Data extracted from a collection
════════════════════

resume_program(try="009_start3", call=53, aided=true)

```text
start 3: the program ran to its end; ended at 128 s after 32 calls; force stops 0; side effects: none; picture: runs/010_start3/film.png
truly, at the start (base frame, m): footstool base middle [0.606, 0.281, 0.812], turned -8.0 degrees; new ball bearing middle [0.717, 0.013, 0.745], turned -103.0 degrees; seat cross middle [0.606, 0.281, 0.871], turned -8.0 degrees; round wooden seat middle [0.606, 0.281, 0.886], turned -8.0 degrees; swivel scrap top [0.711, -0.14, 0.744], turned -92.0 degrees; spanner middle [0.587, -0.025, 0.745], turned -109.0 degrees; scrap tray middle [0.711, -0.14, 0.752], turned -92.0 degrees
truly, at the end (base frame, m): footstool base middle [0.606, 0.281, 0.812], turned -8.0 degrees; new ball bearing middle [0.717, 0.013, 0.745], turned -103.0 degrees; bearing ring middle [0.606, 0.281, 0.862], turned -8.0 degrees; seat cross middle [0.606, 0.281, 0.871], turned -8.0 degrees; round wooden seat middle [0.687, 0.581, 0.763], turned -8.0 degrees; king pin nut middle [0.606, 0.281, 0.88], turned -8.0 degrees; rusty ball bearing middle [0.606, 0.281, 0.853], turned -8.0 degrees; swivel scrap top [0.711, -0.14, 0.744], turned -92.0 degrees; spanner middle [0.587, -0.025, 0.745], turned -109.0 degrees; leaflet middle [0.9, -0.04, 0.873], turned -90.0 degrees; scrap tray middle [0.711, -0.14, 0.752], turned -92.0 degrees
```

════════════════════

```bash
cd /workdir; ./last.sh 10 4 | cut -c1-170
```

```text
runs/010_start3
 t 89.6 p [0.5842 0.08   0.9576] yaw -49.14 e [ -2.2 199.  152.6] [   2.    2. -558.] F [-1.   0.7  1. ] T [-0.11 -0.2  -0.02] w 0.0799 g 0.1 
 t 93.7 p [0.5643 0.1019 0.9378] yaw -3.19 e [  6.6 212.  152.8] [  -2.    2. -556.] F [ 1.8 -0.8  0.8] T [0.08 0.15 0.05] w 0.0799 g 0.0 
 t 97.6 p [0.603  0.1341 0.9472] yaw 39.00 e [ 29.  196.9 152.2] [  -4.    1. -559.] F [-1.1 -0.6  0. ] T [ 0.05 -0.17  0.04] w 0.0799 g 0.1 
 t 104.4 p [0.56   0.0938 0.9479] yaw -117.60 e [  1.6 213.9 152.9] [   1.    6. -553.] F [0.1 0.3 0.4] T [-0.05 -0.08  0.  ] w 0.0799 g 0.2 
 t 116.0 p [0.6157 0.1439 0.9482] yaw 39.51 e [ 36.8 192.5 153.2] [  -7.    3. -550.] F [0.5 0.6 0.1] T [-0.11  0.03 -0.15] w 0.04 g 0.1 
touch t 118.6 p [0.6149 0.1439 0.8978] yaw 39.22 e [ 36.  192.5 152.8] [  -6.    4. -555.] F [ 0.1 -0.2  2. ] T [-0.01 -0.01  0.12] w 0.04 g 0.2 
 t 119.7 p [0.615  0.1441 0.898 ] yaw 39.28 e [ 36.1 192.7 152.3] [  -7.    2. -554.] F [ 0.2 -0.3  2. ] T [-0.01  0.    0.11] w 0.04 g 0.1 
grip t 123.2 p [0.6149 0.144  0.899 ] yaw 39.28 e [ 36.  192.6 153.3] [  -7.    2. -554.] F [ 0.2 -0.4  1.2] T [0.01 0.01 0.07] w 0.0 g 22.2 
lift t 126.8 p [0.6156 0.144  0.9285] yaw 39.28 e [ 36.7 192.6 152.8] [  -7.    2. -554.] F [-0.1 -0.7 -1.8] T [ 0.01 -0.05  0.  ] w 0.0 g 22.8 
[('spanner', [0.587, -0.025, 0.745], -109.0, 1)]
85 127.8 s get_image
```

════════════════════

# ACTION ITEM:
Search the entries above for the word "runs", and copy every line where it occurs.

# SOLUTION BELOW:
start 3: the program ran to its end; ended at 128 s after 32 calls; force stops 0; side effects: none; picture: runs/010_start3/film.png
runs/010_start3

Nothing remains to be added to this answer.